Mas a proposta desta empresa recém-nascida vai muito muito além, e passa pelo "metaverso", que é "uma coleção de universos virtuais", reflete Larosse.
Equipado com sua identidade virtual e seus óculos, o cliente poderá falar com dependentes que também serão virtuais. Será possível comprar, ou revender suas roupas, seu NFT, para outro consumidor, instantaneamente.
Tudo isso sem necessidade de usar matéria-prima, nem de fabricar, nem de emitir CO2, a grande obsessão de alguns jovens, lembra Larosse.
"Se você pensar nisso como uma expressão de identidade, todos nós vamos fazer isso de alguma maneira. E, se você escolher ficar nu, também não tem problema", explica ela.
"Ou talvez você escolha uma roupa de luz, ou use um chapéu de fumaça", acrescenta.
Isso implica imperiosamente ter uma identidade digital.
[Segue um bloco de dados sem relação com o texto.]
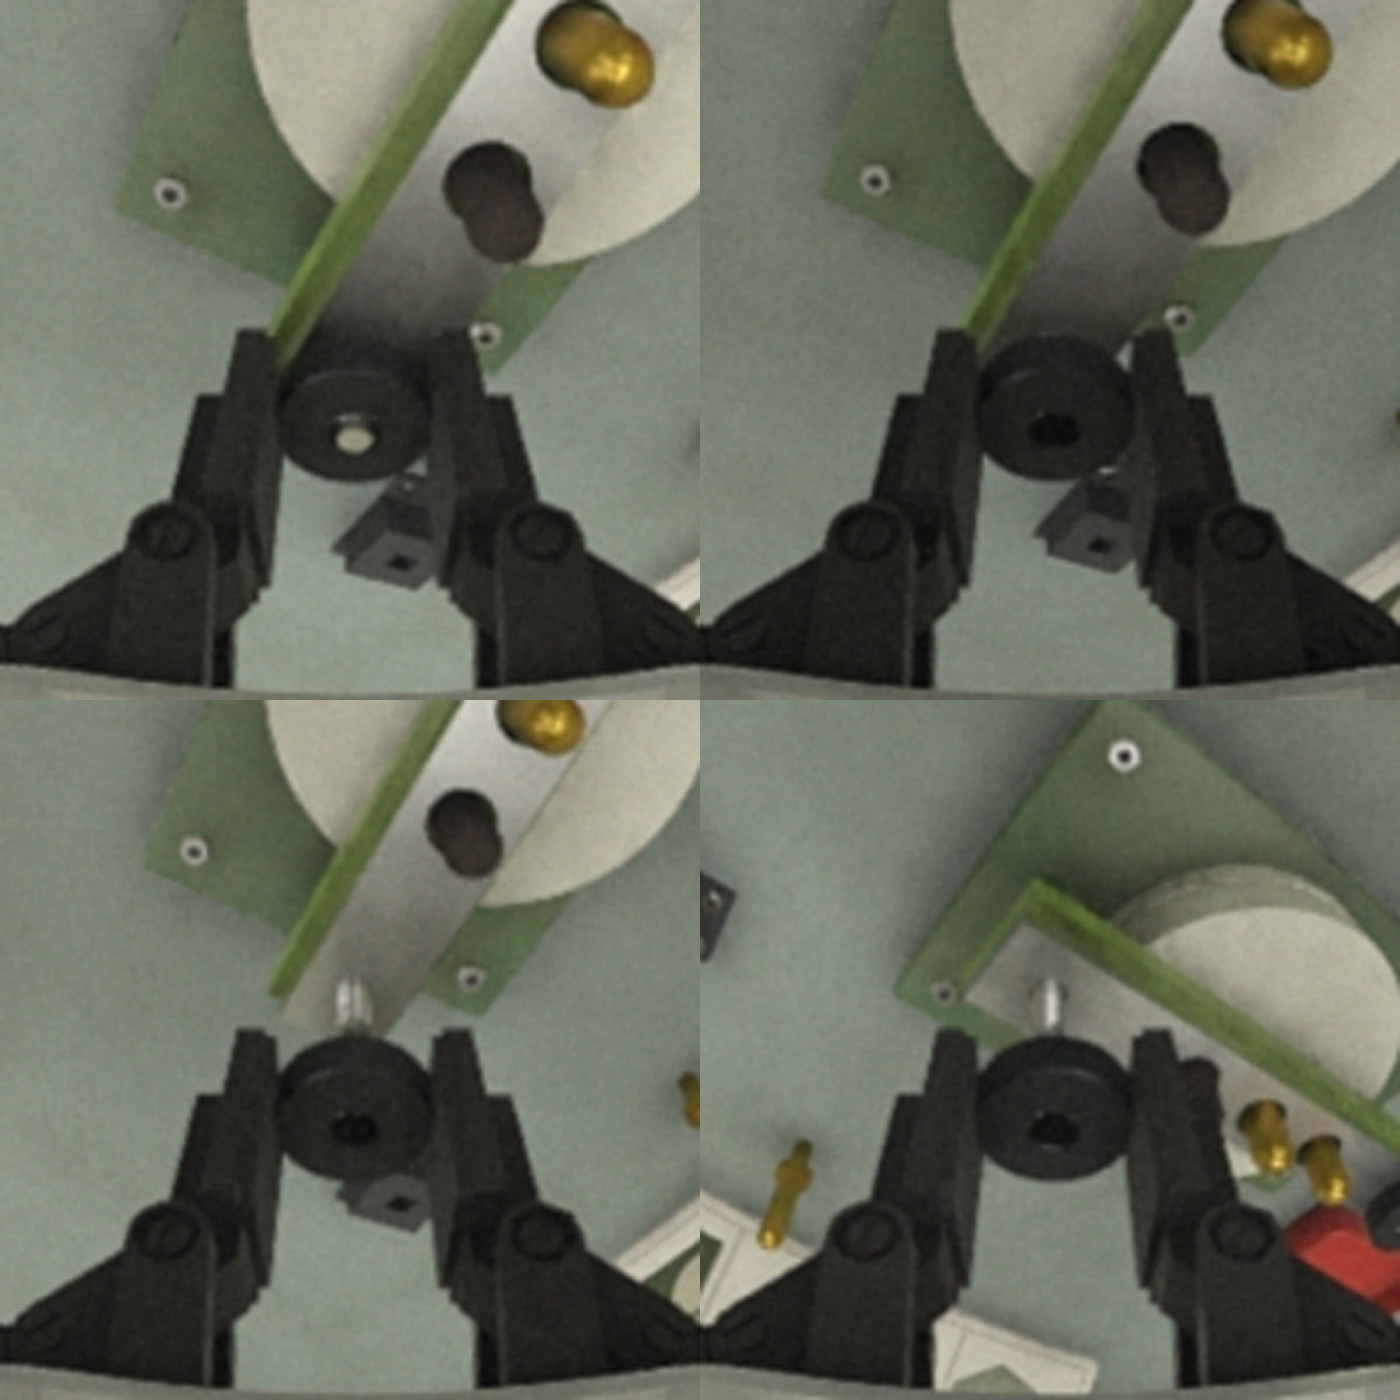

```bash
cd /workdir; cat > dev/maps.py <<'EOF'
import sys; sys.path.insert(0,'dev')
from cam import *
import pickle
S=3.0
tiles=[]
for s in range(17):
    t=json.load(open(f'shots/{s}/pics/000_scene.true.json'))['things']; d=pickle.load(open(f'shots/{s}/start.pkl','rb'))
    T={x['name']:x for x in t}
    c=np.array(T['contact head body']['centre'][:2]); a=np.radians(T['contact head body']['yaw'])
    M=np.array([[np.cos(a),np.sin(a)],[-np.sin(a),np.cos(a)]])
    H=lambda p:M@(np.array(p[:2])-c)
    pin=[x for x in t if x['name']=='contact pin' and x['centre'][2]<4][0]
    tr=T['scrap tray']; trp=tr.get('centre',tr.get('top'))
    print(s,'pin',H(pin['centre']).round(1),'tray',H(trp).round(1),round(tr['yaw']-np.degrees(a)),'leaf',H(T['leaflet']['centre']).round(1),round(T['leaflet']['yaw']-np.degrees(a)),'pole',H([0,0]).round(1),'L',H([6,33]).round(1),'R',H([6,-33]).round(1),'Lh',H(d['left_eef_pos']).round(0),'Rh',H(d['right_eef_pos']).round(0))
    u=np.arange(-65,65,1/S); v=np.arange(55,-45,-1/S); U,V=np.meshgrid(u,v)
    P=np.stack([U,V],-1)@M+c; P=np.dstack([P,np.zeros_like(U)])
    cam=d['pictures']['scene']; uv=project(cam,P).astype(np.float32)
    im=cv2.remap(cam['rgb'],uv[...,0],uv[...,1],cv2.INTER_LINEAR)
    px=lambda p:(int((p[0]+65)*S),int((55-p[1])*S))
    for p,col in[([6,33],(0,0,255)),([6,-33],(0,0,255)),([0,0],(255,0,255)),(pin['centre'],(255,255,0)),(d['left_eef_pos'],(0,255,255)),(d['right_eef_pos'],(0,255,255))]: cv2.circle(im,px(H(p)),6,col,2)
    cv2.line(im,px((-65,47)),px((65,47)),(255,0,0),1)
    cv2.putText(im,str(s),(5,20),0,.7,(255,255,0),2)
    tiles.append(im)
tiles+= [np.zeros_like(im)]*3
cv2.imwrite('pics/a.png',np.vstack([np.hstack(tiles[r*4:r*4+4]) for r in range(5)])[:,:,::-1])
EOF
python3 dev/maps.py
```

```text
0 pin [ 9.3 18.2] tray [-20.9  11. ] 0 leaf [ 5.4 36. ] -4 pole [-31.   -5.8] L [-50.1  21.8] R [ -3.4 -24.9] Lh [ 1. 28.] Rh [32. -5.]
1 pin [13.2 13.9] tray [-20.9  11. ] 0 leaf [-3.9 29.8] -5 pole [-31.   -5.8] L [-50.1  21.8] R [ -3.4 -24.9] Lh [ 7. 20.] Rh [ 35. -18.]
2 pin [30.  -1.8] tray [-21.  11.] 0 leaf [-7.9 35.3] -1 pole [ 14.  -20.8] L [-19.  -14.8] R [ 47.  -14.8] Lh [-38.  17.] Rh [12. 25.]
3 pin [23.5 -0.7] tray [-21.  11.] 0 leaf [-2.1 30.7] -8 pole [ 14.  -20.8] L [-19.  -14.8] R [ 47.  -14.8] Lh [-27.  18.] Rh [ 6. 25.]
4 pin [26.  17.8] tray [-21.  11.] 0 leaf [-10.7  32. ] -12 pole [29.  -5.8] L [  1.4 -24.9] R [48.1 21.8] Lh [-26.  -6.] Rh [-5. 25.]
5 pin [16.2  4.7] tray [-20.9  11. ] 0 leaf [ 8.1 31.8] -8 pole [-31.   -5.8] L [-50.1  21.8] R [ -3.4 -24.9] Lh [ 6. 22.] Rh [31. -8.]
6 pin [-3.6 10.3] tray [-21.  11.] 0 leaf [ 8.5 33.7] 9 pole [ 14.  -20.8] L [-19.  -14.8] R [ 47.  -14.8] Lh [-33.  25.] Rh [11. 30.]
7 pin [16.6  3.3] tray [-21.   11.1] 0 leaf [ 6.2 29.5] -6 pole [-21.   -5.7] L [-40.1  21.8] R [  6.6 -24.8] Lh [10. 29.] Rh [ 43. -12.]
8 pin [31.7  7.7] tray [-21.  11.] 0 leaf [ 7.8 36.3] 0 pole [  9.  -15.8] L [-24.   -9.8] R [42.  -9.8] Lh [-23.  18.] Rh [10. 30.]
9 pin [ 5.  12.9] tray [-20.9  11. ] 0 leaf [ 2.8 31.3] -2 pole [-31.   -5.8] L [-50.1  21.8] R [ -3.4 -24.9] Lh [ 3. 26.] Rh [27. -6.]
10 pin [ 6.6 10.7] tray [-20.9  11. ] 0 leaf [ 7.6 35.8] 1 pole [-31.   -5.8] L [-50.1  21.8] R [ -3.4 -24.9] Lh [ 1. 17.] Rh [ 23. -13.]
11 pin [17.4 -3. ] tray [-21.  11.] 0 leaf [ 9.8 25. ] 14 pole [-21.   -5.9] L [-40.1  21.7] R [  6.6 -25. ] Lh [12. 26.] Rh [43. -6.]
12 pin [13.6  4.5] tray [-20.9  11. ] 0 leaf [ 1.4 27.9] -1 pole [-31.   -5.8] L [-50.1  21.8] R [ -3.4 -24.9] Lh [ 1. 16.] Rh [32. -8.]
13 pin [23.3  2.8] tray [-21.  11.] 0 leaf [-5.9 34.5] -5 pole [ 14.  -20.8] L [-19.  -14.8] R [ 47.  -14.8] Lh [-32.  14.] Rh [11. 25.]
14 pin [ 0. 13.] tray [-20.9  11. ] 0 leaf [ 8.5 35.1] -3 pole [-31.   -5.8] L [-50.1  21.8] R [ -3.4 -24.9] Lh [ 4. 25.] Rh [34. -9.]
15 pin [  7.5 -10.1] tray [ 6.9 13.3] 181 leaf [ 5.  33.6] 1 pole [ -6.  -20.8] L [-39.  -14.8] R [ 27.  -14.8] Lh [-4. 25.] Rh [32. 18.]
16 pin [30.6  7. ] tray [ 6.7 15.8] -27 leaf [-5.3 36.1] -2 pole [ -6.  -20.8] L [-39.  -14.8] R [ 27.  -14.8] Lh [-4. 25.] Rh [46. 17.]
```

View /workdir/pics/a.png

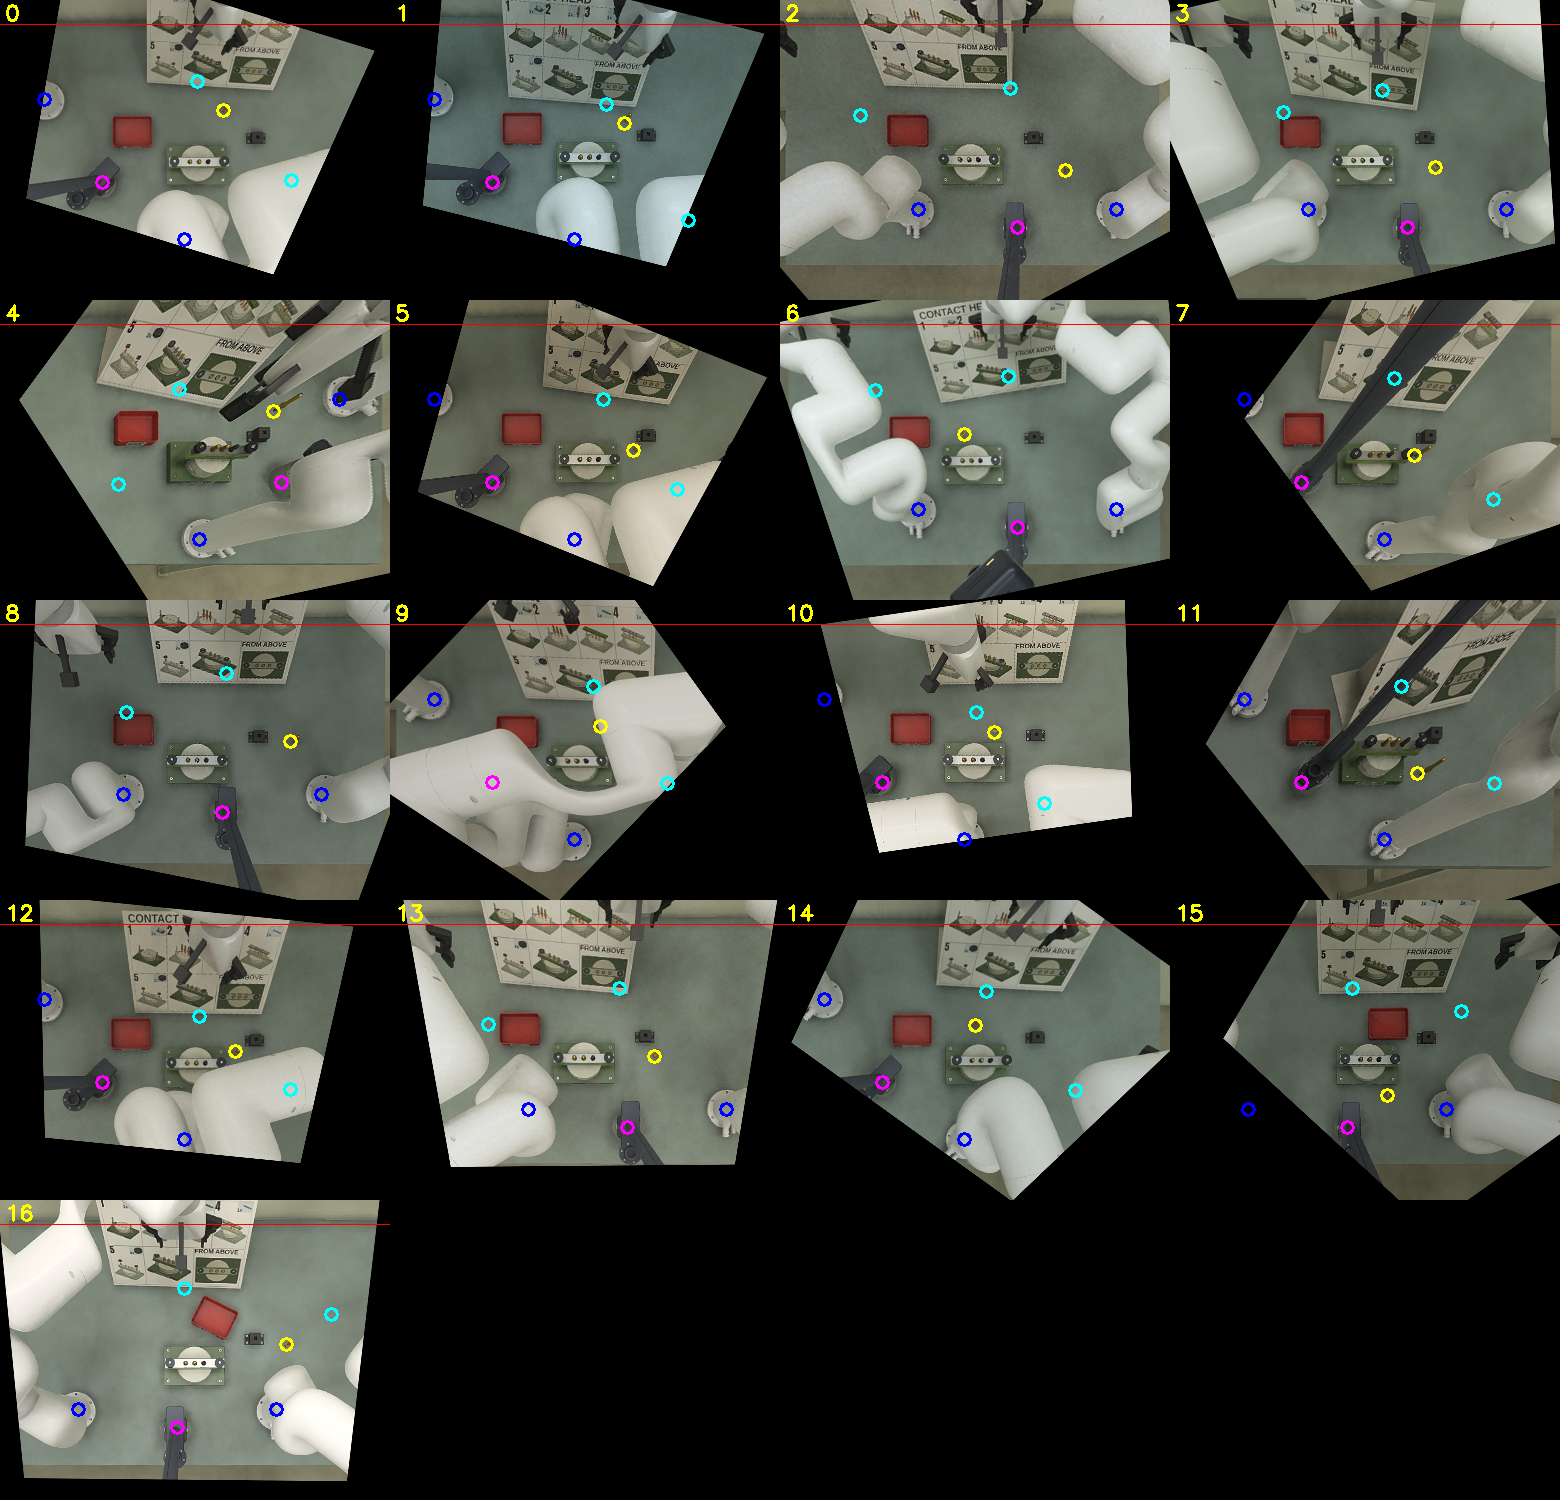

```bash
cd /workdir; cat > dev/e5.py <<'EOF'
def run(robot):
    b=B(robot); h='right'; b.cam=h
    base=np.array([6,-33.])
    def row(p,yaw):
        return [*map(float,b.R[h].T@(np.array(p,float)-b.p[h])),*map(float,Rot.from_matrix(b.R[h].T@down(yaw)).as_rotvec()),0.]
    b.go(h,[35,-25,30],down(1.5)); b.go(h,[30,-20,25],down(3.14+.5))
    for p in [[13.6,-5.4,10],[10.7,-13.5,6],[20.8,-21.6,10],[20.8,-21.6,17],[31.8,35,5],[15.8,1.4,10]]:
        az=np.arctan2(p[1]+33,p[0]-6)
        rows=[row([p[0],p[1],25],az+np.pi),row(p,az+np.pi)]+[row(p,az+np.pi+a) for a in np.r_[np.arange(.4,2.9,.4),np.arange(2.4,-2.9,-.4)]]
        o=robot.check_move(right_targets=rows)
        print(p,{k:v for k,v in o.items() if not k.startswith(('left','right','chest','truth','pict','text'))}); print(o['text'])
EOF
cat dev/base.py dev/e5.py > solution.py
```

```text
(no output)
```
"Pessoas com menos de 20 anos não se lembram de um mundo não digital", ressalta Larosse.
- Silêncio das grandes marcas -
Para as grandes marcas de luxo, porém, que baseiam sua identidade no artesanato, no cuidado extremo com a matéria-prima, este desafio implica uma mudança radical.
Três grandes marcas de luxo que voltaram com orgulho às passarelas de Paris esta semana se recusaram a explicar seus planos no "metaverso", ao serem questionadas pela AFP.
No entanto, esses planos existem. Como no caso de Balenciaga, que fez uma incursão no popular videogame Fortnite, propondo roupas e tênis para mais de 250 milhões de jogadores.
O francês Jean-Paul Gaultier, que quebrou os moldes da moda, disse à AFP que não está mais interessado.
"Estou muito feliz com minha aventura. Eu sou muito tátil. No fim das contas, criar uma roupa virtual é outro trabalho. É quase como fazer um filme. E não me interesso por videogames", explicou.
Que preço um cliente está disposto a pagar por uma roupa digital de uma grande marca? O mercado é muito recente para se ter uma resposta, reconhecem os pioneiros.
Fundada há apenas um ano em San Francisco, a DressX optou por adotar a linha de empresas como o Spotify, ou a Netflix.
Por meio de seu aplicativo, por um preço inferior a dez dólares por mês, propõem centenas de vestidos, joias digitais, obras de arte, explicou uma das duas fundadoras, Daria Shapovalova, à AFP, por videoconferência.
Há problemas a serem resolvidos, admite sua sócia, Natalia Modenova.
"Existem problemas de compatibilidade. Quando você está no mundo real, você pode ir para todo o lugar com sua roupa, mas não no metaverso", acrescenta.
Mas é o futuro, elas insistem.
"É como o início da Internet: algumas marcas relutavam a pôr seus produtos à venda on-line", lembra Shapovalova. Mas, "quanto mais cedo você se posicionar, melhor".